Vamos avançar para algo em torno dos dez anos…

Ele era estranho aos olhos dos demais garotos de sua idade. Enquanto eles queriam soltar pipa, jogar tacos, bolinha de gude e andar de bicicleta — não que ele não o fizesse também — ele preferia desenhar e brincar de casinha com sua irmã menor.

Na escola alguns garotos se mostravam verdadeiros valentões e acabavam intimidando Hélio. Esses garotos falavam de namorar, proferiam palavras estranhas aos ouvidos dele, a maioria se referiam ao corpo feminino. Hélio não entendia o significado e perguntava. Questionava-se o porquê o corpo feminino tem tantos nomes e dos homens apenas dois ou três.

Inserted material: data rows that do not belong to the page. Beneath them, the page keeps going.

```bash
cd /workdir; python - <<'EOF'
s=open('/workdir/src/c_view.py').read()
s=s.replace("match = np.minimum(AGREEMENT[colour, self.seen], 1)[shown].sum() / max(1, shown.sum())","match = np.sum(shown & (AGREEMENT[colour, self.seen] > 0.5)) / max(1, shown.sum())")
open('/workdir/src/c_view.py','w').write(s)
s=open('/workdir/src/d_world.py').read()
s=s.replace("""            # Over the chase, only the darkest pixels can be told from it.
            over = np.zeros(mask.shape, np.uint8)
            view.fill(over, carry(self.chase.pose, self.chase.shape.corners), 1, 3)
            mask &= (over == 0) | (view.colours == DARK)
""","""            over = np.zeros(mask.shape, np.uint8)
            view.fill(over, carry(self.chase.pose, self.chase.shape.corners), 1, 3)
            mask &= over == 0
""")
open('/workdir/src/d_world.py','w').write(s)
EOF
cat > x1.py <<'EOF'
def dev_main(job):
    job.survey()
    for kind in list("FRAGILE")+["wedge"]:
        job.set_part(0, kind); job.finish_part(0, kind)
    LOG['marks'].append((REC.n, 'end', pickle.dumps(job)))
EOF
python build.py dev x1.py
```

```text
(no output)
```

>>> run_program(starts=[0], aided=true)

Mas essas coisas são passageiras e ele aprendeu a não ouvi-las mais.

Vozes… ouço-as. São tão confusas, não consigo entender o que dizem. Talvez porque a maioria dos humanos move os lábios, mas nada dizem. São quase tão confusas quanto os anos de primário do garoto Hélio.

Ele tinha uma amiga com quem voltava para casa todos os dias. Logo os meninos da escola começaram a perguntar se ele gostava dela. Ele dizia que sim, mas não era para namorar. Imediatamente os risos explodiam. Alguns garotos diziam que ele tinha que beijá-la logo e parar de frescura. Até que em um determinado dia prenderam os dois na sala e disseram que eles só sairiam quando se beijassem. Hélio sentiu-se como se sua alma tivesse sido invadida, violada e fragmentada. Estavam forçando-o a realizar algo que ele não queria e que jamais conjecturou fazer. O selinho aconteceu. A garota parecia não se importar. Naquele dia, depois da aula, Hélio chorou.

Chorou muito. Sua mãe perguntava qual era o problema e ele dizia que a perna estava doendo porque um garoto chutou sem querer na aula de educação física. A mãe dele conversou com a professora e ele foi afastado das atividades físicas. Era só mais uma coisa de que ele gostava e ficaria sem.